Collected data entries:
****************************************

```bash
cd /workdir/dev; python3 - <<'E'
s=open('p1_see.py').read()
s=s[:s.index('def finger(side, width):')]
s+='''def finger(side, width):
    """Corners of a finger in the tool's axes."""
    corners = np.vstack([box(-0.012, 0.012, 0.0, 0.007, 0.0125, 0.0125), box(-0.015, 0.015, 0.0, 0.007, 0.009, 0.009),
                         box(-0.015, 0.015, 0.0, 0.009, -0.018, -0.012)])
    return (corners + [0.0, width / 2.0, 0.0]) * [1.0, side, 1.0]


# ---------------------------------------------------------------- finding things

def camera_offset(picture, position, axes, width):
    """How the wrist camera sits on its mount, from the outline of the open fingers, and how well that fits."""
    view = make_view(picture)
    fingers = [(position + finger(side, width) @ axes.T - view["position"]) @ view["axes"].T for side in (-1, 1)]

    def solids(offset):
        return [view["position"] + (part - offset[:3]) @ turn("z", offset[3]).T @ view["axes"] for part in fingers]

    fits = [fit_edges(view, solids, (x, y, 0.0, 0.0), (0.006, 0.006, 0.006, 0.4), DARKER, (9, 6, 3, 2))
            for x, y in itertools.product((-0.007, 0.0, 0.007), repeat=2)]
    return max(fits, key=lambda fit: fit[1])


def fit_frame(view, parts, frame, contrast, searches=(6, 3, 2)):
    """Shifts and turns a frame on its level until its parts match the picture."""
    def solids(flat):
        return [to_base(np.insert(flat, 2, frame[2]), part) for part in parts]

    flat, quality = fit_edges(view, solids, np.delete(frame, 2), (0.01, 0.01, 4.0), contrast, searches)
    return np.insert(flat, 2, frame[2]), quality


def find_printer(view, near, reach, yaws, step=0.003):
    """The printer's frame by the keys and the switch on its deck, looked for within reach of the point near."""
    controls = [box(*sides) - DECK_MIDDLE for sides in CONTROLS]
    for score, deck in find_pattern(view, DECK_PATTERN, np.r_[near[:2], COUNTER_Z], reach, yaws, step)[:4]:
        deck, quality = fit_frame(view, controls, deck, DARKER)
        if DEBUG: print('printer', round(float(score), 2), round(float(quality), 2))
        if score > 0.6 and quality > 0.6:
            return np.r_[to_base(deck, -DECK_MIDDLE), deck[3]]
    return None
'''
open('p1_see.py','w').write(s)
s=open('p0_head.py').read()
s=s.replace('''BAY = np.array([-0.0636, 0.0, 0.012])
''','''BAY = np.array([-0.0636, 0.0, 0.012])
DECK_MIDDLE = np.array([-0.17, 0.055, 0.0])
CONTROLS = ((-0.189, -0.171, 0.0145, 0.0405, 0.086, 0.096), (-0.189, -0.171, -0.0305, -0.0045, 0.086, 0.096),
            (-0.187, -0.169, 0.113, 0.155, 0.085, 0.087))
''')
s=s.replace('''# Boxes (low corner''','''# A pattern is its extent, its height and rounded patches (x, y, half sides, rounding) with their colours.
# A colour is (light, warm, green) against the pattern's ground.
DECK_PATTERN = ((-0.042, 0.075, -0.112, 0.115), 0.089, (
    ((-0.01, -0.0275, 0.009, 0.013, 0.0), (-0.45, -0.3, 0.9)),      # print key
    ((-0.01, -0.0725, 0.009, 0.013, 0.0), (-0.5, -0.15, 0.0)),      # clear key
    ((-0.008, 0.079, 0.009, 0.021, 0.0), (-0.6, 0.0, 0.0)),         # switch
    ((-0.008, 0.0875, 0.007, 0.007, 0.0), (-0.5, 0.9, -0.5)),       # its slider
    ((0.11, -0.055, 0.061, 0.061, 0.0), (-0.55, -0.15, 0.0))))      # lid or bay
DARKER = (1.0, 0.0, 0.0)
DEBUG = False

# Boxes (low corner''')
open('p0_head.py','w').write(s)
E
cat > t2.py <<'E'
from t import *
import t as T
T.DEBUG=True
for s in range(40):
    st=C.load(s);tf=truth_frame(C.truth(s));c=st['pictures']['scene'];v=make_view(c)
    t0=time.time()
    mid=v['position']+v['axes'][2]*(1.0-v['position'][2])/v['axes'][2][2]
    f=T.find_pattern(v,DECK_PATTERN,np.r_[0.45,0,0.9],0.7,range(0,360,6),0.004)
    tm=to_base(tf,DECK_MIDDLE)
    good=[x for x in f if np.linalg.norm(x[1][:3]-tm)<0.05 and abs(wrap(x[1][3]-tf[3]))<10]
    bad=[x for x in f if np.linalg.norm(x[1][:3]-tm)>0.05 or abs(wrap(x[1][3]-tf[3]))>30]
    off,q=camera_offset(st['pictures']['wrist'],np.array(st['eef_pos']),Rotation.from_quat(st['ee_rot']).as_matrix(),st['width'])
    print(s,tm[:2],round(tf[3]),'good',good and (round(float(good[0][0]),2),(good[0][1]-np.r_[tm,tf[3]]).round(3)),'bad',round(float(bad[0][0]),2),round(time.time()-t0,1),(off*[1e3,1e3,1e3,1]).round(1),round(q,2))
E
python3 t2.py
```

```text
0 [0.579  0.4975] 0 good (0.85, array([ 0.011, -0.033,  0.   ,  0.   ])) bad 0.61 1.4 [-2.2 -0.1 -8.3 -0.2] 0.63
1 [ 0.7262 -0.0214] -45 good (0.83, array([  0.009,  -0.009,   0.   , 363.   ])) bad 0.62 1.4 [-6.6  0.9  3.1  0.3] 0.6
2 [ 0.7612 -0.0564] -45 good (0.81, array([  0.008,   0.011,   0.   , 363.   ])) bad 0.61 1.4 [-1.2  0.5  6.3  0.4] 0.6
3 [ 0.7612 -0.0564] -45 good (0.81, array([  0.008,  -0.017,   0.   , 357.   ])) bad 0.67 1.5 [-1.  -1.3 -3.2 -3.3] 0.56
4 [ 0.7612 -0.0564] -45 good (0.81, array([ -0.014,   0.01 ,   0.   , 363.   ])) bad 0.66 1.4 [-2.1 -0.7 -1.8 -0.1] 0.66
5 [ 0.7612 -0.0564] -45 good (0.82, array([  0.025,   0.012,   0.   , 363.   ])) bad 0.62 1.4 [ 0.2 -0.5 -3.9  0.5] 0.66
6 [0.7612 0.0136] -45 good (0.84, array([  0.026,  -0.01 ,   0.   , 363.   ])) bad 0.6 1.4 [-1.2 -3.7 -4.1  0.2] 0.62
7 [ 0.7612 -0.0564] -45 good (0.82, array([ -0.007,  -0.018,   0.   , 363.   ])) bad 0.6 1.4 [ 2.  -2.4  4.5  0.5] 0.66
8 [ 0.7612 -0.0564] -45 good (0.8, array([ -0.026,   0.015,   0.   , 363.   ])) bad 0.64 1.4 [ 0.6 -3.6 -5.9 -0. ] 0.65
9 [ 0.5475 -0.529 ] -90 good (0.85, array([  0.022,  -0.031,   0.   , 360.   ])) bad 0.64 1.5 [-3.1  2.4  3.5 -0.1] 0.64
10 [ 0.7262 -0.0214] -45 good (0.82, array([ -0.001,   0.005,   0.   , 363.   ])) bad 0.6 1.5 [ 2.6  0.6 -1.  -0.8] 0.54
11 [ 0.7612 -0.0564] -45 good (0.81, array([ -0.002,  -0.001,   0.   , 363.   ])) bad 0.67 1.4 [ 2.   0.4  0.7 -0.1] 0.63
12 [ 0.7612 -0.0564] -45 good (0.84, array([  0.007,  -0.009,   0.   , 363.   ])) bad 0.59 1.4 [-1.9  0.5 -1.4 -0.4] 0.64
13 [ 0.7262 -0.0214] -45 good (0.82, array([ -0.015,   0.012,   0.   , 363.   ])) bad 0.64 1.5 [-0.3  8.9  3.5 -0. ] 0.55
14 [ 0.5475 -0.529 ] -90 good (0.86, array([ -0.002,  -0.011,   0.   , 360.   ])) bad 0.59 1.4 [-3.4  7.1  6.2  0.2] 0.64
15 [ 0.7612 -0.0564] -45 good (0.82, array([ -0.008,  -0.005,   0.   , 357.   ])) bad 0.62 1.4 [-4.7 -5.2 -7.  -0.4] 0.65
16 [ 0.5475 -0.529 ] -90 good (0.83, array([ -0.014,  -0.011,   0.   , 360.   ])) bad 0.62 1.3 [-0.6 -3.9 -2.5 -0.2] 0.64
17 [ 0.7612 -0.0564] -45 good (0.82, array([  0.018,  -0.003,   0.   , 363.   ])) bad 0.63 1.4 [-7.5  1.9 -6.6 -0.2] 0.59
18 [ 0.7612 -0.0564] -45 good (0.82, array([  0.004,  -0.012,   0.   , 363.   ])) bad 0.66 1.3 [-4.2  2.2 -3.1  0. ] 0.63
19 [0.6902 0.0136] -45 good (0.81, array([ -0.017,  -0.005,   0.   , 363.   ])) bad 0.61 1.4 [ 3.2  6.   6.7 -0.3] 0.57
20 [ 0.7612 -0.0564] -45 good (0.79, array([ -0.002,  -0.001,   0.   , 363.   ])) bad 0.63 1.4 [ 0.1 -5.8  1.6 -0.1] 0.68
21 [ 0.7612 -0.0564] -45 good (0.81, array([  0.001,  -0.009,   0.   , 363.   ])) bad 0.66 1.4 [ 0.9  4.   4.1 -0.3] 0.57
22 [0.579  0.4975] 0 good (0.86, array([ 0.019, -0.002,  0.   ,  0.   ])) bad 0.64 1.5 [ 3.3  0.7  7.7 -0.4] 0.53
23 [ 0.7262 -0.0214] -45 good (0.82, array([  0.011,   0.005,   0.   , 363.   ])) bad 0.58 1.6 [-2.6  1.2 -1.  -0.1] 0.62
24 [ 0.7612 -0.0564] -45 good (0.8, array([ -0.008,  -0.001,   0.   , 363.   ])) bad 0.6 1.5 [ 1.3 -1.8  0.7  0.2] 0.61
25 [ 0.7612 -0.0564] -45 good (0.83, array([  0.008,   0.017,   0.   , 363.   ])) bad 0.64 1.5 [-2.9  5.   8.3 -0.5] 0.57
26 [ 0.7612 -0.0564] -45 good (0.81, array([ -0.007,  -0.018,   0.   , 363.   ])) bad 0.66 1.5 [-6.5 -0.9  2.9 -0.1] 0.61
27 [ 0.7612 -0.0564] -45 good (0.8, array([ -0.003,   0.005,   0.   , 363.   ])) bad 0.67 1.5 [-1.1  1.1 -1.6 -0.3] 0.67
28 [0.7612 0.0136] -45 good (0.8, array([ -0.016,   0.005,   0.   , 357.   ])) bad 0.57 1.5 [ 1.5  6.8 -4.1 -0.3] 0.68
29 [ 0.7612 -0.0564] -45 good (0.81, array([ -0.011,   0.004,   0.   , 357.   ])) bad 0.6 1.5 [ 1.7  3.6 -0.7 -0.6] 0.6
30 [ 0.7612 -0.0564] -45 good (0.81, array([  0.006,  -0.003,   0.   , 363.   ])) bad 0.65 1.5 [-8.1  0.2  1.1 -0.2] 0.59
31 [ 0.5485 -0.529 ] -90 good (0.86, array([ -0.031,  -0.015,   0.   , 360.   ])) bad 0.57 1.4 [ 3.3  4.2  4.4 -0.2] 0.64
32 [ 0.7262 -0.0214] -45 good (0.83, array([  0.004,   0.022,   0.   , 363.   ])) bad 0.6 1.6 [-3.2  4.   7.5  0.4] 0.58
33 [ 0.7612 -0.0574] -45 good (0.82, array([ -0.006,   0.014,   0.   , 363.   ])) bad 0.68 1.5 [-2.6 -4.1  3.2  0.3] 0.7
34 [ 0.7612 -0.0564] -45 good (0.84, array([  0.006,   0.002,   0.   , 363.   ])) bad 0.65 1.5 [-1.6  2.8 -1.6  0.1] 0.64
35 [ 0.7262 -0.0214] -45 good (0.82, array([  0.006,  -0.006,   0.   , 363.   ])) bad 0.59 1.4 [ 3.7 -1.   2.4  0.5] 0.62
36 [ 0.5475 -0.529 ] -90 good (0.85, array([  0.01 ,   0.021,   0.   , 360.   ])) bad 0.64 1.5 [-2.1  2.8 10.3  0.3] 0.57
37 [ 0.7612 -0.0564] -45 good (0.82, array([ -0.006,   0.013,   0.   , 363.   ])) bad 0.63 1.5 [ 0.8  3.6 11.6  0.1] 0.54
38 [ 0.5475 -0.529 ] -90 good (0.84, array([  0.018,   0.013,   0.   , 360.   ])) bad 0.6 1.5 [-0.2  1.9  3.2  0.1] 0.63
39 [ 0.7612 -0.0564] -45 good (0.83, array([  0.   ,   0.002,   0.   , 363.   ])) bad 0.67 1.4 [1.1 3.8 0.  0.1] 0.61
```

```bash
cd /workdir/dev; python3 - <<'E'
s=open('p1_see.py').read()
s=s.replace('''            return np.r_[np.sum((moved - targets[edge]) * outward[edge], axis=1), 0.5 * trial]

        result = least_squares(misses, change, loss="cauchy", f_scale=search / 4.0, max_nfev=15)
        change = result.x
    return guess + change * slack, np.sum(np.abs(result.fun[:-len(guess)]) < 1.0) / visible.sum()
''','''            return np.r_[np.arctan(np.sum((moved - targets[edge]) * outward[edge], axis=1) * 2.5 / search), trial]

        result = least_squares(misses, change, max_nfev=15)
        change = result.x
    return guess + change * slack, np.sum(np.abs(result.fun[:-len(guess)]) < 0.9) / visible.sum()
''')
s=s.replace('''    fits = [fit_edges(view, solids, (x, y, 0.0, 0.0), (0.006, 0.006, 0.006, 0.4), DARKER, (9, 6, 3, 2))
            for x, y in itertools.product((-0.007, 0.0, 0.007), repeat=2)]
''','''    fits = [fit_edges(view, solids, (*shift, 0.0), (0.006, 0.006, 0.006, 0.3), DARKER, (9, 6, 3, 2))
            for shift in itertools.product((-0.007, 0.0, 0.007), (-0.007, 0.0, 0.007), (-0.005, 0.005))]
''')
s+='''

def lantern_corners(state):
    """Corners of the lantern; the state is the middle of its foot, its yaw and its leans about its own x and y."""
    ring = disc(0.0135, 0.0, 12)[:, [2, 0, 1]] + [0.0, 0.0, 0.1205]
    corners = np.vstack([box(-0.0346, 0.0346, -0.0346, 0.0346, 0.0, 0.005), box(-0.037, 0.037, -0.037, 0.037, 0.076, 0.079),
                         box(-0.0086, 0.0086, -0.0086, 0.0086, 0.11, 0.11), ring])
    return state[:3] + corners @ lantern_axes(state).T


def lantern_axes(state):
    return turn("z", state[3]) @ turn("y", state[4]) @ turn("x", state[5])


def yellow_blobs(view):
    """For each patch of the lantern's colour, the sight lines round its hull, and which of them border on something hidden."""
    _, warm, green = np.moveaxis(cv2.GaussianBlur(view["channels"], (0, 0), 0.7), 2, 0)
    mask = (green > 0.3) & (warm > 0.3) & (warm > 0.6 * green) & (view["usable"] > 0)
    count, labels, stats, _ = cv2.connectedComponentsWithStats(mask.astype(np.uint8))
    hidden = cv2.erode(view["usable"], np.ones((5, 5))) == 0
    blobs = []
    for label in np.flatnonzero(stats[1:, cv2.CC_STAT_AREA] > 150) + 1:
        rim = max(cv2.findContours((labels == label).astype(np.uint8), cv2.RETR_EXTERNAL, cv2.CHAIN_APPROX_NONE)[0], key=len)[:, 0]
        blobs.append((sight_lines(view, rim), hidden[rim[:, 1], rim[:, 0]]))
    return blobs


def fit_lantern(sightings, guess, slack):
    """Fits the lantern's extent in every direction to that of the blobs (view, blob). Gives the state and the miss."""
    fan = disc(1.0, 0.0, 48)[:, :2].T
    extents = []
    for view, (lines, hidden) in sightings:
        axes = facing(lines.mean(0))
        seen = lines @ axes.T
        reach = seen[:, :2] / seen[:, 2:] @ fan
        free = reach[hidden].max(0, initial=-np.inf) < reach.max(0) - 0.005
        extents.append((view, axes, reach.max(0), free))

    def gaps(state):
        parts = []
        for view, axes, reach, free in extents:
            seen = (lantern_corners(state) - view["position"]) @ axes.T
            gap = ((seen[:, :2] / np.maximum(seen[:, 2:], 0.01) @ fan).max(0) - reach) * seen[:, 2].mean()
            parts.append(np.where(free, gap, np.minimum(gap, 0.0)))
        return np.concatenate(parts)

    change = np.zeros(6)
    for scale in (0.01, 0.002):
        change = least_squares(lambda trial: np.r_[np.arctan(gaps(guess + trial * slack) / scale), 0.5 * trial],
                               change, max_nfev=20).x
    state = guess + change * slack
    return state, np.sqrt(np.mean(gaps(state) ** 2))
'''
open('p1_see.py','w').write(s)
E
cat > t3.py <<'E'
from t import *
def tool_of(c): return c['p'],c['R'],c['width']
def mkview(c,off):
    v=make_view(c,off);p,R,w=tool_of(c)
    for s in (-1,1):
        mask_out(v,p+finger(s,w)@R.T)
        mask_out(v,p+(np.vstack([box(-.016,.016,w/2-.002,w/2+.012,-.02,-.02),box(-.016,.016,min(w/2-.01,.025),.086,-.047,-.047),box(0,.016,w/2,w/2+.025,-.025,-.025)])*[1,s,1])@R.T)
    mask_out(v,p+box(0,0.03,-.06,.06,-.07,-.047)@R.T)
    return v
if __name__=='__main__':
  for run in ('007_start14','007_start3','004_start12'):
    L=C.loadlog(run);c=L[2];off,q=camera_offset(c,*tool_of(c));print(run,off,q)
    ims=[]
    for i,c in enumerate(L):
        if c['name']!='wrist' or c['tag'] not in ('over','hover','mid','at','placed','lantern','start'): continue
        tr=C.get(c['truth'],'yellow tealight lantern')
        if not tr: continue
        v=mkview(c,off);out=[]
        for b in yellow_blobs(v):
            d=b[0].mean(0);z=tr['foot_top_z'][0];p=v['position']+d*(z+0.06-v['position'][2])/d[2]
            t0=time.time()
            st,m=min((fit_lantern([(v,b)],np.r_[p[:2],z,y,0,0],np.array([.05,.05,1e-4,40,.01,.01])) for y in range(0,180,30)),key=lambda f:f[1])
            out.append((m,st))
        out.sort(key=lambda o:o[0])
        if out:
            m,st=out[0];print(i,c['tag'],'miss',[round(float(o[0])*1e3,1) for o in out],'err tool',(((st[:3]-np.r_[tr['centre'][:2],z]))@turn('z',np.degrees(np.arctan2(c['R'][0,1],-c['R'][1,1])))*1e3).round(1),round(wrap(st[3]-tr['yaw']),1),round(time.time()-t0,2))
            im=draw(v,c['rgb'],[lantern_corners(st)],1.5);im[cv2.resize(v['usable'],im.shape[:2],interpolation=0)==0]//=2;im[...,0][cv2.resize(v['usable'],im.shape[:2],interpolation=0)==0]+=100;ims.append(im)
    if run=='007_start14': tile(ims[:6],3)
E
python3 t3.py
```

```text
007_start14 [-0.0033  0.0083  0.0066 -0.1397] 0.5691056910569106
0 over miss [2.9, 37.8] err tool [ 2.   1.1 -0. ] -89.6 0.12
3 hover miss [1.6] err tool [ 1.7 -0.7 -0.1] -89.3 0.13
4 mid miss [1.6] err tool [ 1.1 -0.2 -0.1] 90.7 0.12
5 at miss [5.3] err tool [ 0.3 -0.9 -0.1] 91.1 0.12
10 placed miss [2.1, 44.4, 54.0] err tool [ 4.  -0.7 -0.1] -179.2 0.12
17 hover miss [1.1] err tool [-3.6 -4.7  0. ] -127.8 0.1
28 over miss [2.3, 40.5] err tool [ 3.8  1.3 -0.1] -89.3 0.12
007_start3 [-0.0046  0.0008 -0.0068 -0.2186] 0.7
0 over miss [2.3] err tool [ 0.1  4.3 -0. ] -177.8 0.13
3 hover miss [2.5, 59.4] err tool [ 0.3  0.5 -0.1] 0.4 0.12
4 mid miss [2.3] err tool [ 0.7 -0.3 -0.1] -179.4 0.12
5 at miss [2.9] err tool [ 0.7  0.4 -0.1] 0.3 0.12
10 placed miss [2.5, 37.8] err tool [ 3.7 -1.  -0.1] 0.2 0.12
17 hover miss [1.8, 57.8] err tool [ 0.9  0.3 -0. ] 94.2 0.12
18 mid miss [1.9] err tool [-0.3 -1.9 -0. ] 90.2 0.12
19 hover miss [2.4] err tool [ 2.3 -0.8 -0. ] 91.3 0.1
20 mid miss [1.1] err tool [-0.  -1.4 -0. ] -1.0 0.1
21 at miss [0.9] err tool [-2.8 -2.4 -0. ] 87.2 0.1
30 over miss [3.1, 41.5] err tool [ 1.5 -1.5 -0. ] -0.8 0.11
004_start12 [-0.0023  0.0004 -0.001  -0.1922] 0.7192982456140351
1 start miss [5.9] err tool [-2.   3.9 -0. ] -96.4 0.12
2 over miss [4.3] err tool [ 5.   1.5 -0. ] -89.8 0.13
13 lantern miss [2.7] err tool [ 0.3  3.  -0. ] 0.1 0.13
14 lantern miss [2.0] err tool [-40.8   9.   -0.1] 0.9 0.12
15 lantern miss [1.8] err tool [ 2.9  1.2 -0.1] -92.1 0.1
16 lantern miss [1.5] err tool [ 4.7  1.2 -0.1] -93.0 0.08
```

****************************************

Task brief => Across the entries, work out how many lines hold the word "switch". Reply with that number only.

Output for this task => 2